The maximum value of the product of two number whose difference is 14 is 49.
The maximum or minimum value of a function is the highest or lowest value of that function.
Let the numbers be x and y
Their product f(x,y) = xy
Since their difference is 14, x - y = 14
So, x = 14 - y
Substituting x into f(x,y), we have
f(x,y) = xy
= (14 - y)y
= 14y - y²
To find the maximum or minimum value of f(x,y) we differentiate it with respect to y and equate to zero.

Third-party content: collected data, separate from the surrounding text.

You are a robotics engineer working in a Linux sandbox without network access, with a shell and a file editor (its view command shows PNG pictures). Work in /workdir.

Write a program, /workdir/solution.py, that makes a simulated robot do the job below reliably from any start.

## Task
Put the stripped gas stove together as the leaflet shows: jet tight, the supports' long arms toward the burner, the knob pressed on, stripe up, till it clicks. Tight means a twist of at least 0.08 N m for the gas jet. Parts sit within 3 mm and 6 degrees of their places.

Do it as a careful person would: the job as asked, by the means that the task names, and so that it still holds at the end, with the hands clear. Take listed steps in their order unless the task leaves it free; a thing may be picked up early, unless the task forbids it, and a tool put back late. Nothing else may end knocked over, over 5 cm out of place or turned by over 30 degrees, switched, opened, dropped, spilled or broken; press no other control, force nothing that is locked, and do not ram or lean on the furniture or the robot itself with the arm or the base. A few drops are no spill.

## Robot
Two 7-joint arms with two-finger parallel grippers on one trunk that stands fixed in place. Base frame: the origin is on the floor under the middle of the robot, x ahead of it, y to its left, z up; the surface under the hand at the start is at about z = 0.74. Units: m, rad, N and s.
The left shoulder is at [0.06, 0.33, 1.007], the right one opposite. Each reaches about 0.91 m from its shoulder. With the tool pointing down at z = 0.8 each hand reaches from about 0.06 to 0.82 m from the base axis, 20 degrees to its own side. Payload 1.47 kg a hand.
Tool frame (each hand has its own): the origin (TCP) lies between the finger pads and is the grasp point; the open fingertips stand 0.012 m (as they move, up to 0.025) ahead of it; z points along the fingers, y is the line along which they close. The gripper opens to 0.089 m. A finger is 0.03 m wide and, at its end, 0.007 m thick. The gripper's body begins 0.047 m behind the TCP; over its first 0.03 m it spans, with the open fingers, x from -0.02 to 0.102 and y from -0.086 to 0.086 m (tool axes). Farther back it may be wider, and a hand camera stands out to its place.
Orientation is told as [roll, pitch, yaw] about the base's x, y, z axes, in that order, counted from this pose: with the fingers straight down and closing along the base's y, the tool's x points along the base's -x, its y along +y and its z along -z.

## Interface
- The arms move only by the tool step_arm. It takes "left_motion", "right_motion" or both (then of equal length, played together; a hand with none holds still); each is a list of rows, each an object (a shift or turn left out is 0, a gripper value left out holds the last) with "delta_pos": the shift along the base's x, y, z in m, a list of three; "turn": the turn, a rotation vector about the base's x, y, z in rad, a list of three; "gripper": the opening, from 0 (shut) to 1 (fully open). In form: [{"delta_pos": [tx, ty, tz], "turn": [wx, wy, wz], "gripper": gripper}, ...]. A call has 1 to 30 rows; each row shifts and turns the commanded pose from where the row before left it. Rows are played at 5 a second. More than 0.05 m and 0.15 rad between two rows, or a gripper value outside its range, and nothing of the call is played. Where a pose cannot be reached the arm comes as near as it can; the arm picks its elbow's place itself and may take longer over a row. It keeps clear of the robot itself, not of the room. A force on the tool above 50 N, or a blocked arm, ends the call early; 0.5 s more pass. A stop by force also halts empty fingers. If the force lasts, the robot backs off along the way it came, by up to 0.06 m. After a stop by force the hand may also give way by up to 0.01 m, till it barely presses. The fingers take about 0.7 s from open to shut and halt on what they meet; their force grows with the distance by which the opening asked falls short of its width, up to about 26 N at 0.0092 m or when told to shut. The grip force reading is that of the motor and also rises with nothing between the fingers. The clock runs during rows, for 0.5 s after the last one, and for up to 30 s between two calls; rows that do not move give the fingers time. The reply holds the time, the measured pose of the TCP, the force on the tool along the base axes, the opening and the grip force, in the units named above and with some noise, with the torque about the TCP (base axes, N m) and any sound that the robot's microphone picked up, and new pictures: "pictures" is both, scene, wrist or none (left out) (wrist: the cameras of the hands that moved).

So, f(x,y) = f(y) = 14y - y²
df(y)/dy = d(14y - y²)/dy
df(y)/dy = d(14y)/dy - dy²/dy
df(y)/dy = 14 - 2y
Equating to zero, we have
df(y)/dy = 0
14 - 2y = 0
14 = 2y
y = 14/2
y = 7
To determine if this gives a maximum or minimum for f(y) = f(x,y), we differentiate f'(y) again
So, df'(y)/dy = d(14 - 2y)/dy
= d14/dy + d(-2y)/dy
= 0 - 2
= -2 < 0.
Since f"(y) = -2 < 0, then y = 7 gives a maximum for f(x,y)
So, since y = 7,
x = 14 - y = 14 - 7 = 7
So, f(x,y) is maximum at x = 7 and y = 7
So, f(7,7) = 7 × 7
= 49
So, the maximum value of the product of two number whose difference is 14 is 49.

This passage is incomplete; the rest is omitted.